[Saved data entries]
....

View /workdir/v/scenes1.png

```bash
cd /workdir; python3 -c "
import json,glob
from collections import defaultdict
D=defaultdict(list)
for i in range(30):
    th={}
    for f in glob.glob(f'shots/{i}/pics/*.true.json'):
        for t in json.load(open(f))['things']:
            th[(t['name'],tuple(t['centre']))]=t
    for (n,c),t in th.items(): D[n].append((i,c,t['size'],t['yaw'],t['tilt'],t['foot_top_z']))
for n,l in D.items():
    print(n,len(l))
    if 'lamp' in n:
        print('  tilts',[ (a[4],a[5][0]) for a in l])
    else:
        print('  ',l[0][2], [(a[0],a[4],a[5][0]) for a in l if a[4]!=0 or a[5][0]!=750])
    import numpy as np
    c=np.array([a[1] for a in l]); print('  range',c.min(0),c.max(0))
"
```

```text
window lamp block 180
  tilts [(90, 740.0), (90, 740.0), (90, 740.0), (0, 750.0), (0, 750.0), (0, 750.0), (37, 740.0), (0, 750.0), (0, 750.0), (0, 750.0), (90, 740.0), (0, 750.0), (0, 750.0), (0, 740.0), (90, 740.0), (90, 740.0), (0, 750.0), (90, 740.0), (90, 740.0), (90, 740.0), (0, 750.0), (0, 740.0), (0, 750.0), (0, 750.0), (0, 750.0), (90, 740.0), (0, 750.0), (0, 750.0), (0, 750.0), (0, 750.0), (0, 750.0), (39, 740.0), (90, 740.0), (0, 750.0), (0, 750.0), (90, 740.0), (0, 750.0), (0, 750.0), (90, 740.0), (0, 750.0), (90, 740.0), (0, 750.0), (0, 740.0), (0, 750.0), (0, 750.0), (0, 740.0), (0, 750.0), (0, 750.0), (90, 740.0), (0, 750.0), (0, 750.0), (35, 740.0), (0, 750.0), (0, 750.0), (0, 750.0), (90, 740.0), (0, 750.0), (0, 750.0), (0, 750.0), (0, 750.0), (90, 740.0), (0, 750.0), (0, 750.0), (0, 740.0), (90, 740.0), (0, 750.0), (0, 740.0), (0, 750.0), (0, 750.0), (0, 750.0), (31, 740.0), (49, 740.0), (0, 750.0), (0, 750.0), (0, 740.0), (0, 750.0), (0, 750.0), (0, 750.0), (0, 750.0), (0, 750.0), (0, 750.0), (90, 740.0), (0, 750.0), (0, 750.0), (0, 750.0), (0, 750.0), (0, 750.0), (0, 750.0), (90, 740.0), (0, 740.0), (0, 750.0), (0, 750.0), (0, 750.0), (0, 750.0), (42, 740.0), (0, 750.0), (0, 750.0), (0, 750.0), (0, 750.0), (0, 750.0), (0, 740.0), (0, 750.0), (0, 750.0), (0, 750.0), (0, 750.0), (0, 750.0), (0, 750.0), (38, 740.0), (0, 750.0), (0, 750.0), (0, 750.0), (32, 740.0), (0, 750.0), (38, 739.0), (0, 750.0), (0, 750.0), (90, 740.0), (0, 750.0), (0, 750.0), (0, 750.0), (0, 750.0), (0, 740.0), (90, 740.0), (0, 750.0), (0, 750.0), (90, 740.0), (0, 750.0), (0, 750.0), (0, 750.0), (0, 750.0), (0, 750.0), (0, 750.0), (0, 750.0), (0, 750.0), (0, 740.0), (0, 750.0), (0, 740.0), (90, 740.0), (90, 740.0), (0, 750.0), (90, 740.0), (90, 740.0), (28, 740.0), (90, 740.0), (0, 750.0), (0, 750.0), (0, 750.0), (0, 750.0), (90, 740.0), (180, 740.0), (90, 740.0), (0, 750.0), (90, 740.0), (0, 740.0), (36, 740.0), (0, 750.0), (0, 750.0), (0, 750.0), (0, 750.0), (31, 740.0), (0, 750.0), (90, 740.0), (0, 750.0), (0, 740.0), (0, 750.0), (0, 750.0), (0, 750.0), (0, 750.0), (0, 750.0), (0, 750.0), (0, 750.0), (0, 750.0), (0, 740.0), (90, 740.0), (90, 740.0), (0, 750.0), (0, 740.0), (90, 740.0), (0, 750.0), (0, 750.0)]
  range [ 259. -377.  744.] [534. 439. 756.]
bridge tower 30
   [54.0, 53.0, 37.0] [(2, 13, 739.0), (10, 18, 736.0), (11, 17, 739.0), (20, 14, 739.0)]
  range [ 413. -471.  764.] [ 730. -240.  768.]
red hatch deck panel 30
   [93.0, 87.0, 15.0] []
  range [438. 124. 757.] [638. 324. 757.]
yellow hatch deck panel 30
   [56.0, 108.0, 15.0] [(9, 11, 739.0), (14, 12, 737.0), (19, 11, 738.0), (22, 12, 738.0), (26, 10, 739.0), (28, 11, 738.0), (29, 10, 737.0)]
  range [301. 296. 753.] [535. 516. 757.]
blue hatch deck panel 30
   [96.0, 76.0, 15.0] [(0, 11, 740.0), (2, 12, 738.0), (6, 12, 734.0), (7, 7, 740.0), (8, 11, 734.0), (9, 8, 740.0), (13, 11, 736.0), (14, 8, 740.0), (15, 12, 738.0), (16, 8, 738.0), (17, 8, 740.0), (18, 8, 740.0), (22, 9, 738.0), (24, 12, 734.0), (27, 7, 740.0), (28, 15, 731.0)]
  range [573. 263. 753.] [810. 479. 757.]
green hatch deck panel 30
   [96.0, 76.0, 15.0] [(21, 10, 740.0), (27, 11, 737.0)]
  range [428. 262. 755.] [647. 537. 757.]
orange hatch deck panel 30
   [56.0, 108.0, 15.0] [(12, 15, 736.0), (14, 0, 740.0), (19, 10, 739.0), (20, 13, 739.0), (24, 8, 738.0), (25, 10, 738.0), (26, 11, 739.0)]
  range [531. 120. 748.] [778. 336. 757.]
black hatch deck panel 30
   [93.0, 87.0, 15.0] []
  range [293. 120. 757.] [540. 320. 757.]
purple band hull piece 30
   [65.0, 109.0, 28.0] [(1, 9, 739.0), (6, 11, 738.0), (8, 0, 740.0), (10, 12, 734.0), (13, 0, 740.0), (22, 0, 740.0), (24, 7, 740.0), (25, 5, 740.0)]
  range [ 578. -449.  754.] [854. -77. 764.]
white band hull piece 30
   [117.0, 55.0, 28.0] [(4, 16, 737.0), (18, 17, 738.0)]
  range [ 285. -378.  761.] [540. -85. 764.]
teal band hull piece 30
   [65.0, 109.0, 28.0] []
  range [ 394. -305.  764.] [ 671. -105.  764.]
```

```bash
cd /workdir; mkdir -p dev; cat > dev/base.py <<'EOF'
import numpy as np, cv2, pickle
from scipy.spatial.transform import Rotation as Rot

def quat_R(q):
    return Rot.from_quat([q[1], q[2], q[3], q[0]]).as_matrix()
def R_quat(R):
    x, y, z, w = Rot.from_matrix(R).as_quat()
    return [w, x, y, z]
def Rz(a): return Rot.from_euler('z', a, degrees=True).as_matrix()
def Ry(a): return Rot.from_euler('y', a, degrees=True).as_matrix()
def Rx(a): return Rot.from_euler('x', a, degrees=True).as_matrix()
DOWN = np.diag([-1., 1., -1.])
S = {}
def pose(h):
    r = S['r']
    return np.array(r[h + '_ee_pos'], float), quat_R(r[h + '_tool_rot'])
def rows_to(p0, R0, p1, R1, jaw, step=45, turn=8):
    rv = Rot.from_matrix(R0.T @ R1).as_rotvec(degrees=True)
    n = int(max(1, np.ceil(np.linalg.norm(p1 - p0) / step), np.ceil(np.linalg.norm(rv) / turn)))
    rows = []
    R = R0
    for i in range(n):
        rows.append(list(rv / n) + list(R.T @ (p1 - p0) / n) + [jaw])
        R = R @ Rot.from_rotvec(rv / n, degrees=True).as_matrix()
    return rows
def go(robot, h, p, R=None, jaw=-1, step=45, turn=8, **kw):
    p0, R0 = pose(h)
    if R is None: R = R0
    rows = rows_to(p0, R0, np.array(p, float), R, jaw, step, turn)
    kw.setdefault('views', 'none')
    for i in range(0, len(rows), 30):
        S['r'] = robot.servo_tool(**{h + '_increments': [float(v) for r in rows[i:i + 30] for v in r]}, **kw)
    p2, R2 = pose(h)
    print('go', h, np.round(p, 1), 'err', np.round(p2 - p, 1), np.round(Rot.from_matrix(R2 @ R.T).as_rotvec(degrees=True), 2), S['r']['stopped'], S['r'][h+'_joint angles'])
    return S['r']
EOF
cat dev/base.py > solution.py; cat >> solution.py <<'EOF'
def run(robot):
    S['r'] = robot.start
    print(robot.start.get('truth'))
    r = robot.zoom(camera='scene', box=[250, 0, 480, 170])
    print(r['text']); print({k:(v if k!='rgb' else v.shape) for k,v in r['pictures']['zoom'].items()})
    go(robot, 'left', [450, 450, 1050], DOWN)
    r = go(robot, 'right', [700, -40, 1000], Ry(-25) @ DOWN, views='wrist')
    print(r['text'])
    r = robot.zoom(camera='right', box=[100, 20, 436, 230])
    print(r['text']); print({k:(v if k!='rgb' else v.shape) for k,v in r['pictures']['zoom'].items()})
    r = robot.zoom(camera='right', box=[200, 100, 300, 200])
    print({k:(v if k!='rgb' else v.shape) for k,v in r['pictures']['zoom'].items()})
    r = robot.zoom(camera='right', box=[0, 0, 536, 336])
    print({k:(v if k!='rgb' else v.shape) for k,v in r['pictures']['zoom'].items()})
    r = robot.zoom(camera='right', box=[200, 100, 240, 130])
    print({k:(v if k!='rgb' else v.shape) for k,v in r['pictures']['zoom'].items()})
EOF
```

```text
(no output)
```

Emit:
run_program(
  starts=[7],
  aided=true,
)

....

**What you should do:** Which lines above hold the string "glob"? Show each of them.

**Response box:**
import json,glob
    for f in glob.glob(f'shots/{i}/pics/*.true.json'):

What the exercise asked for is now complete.